Mello: Pra combate, pra cura, meditação, prevenção de doenças, como autoconhecimento. Chi Kung é manipular a energia do universo através de exercícios, manipular a energia interna e utilizar para “n” motivos diferentes. O Chi Kung faz você ficar imune aos ataques.

Paradoxxo: Sobre a utilização de armas e diversos estilos de prática da arte marcial, como se deu essa divisão durante os séculos de aprimoramento da arte?

Mello:
A China é muito grande, é um país continental. Cada tipo de luta surgiu de maneiras diferentes, cada lutador de cada região da China escolheu um jeito diferente de lutar, os muitos milênios de estudo criaram diferentes tipos de luta.
O Kung Fu teve muitas armas, as principais são o bastão, a espada, a lança, são mais de 150 tipos.

Paradoxxo: Todas essas armas e estilos são praticados aqui no Brasil?

Mello: Não, só dez por cento. Aqui as pessoas praticam os estilos Shaolin, Garra de Águia e Louva Deus.

Paradoxxo: Qual é a diferença do ensino e treinamento contemporâneo da arte? Ainda se passa o treinamento tradicional?

Mello: Não dá mais para ensinar como antigamente por diversos motivos. Na antiguidade o Kung Fu foi usado como guerra, então o treinamento era muito mais duro.

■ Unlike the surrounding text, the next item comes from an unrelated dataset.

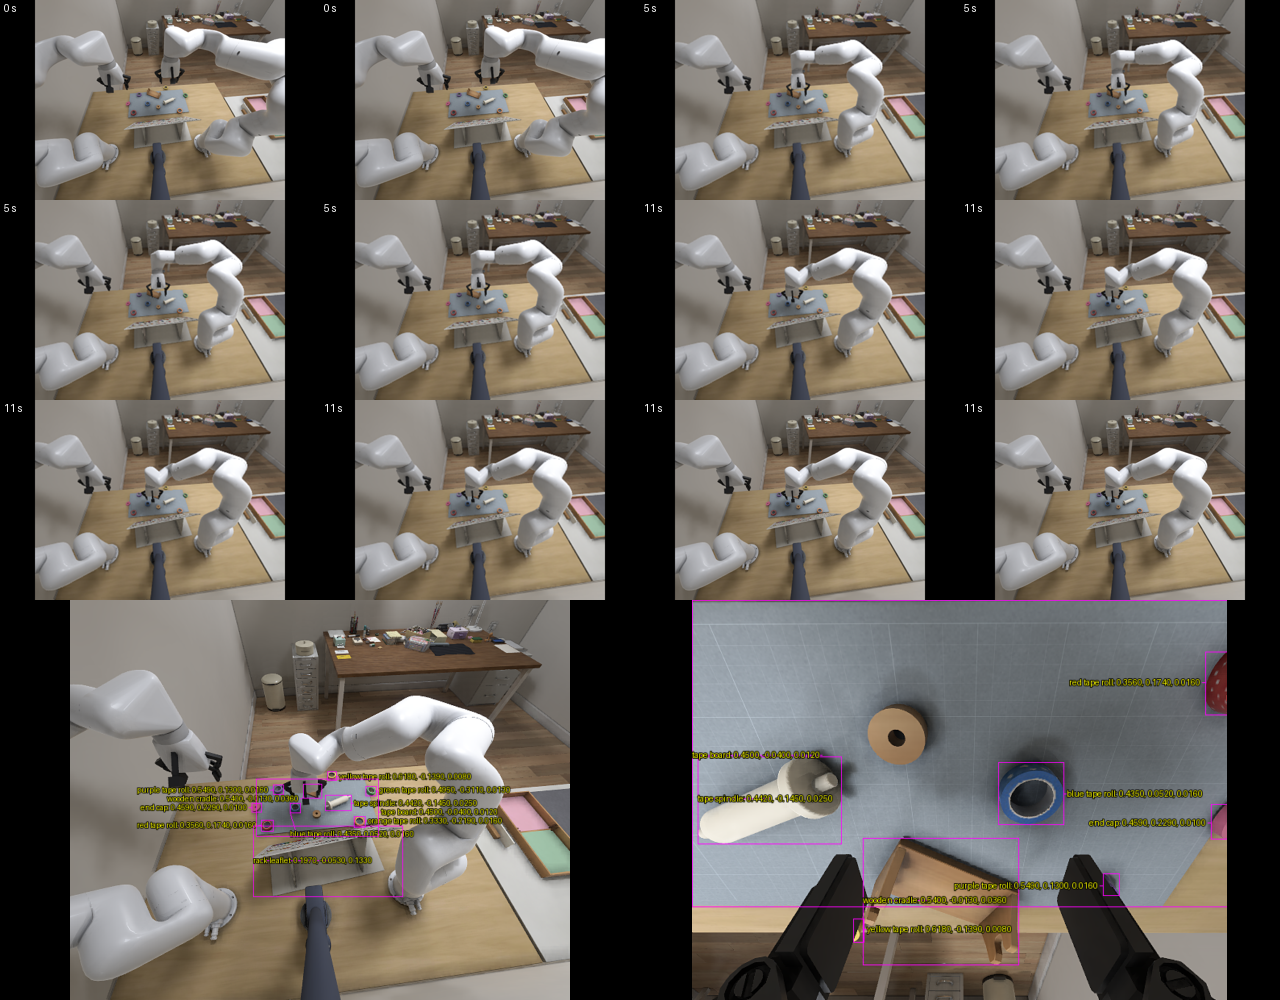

Hoje as pessoas querem praticar como autoconhecimento, não mais como soldados. Atualmente as melhores armas que existem são o helicóptero Apache e o caça F14, não uma lança (risos).
“As pessoas gostam da glória, do aparecer, do reconhecimento, mas o Kung Fu não é isso.”

Paradoxxo: Como o Sr. pode traduzir esse auto conhecimento, que as pessoas buscam na arte atualmente? O que se ganha ao treinar com afinco?

Mello: Nos Estados Unidos fizeram uma pesquisa e viram que um executivo toma uma decisão a cada oito minutos, e foi muito aconselhado a prática de artes marciais para a pessoa aprender a ter controle de decisão rápido, então, é muito necessário para o desenvolvimento emocional, como técnica de defesa pessoal, como saúde preventiva, como disciplina, como arte. Em longo prazo, as vantagens são infinitas.

Paradoxxo: Os filmes do cinema mostram aos ocidentais uma parte bem performática da arte marcial. É impossível pensar em Kung Fu sem lembrar-se de Bruce Lee, por exemplo, ele realmente mostrava o que é lutar ou era algo mais acrobático?


Mello: O Bruce Lee tentava passar o significado do Kung Fu, ele tentava ensinar aquilo que ele acreditava, o que não ocorre hoje com os artistas atuais, que fazem só entretenimento. Bruce Lee tentava passar um lado filosófico, um motivo para aquela violência, não só a violência barata.
“As pessoas têm celular, a internet, elas querem resposta rápida às coisas. Ninguém quer levar três, cinco anos ou mais de prática para aprender uma arte.”

Paradoxxo: O Kung Fu sendo mais do que um esporte torna a sua prática um caminho para a vida não é mesmo? A pessoa precisa de muita devoção para trilhar esta estrada?

Mello: Ela precisa gostar da arte, senão, não adiante ter todo e qualquer tipo de disciplina ou força de vontade se ela não gostar. Ela vai desistir por falta de interesse, tem que ter um objetivo que é o crescimento pessoal, se não tiver este objetivo vai acabar parando ou vai se inclinar a campeonatos e a essas glórias de medalha esquecendo-se da arte é como ter uma mulher muito bonita e não amá-la, você acaba a abandonando.